《「小岩井純良バター」発売百周年 》
「小岩井純良バター」は、1902(明治35)年に発売以来、本年12月で百周年を迎えます。厳選した牛乳を原料に乳酸菌を加えて醗酵させた、香り豊かなヨーロッパタイプの本格派として、大変多くの方々に親しまれてきております。
その歴史は、岩手県雫石町に位置する小岩井農場で、1899(明治32)年に木製チャーンと呼ばれるバター製造機を輸入して製造方法の研究を開始し、翌年春試作に成功したことに始まります。
製造方法は、既にヨーロッパでは主流だった自然醗酵を利用したもので、その素となるスターター(=クリームを醗酵させる乳酸菌培養液。独特の風味をつくる)を安定させてつくることに非常に多くの苦心がはらわれました。
苦心の末、1902(明治35)年に市販が開始されますが、我が国の一般家庭では、まだ乳製品が食卓に姿を見せることは無く、これに匹敵する商品は皆無に等しかったのです。ですから、「小岩井純良バター」は、当時の在日外国人や宮内庁等のごく限られた人々の間でしか知られていませんでしたが、その芳醇な風味は、ここで大変高い評価を得ました。
そして、1903(明治36)年に開催された 第5回内国勧業博覧会(=明治10年~36年の間に5回開催された我が国初の本格的な産業博覧会)において“二等賞”を、1966(昭和41)年には“農林大臣賞”を受賞しております。
この間には、容器を当初の缶から瓶へ変更したり、スターターの安定供給等をはかったほか、第二次世界大戦など激動の時代をも乗り越えて、生産を続けてまいりました。
1976(昭和51)年、小岩井農場を経営している小岩井農牧社とキリンビール社の折半出資により当社が設立されたのを機に、全国への販売を開始し、今日では、パンには勿論、さまざまなお料理に広く愛用されており、ラインナップには瓶入り(160g)とプラカップ容器入り(150g)があります。

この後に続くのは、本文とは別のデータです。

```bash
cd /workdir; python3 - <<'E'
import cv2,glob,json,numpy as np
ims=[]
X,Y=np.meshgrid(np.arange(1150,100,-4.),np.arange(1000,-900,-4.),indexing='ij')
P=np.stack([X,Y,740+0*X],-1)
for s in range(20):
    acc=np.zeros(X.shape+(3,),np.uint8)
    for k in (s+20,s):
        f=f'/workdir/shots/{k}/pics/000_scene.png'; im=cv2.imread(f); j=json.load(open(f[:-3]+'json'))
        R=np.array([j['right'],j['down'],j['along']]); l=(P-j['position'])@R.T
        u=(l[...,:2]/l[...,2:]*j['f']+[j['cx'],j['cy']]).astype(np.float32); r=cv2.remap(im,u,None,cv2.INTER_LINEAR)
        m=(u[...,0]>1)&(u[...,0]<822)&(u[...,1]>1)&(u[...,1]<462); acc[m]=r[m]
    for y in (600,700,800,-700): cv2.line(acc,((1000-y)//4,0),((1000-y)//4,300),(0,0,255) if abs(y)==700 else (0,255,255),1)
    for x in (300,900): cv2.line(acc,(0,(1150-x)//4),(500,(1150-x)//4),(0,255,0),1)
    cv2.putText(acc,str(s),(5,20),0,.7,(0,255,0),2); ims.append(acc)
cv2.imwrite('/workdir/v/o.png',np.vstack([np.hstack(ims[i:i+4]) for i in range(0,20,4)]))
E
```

「小岩井純良バター」がここに発売百周年を迎えられますのは、多くのお客様に長年ご愛顧いただいてまいりましたことはもとより、先人たちのたゆまぬ努力の結晶、情熱と希望の証でもあります。
長い歴史と伝統に培われた逸品である「小岩井純良バター」を、今後も品質とおいしさにこだわった小岩井乳製品の代表格として位置づけてまいります。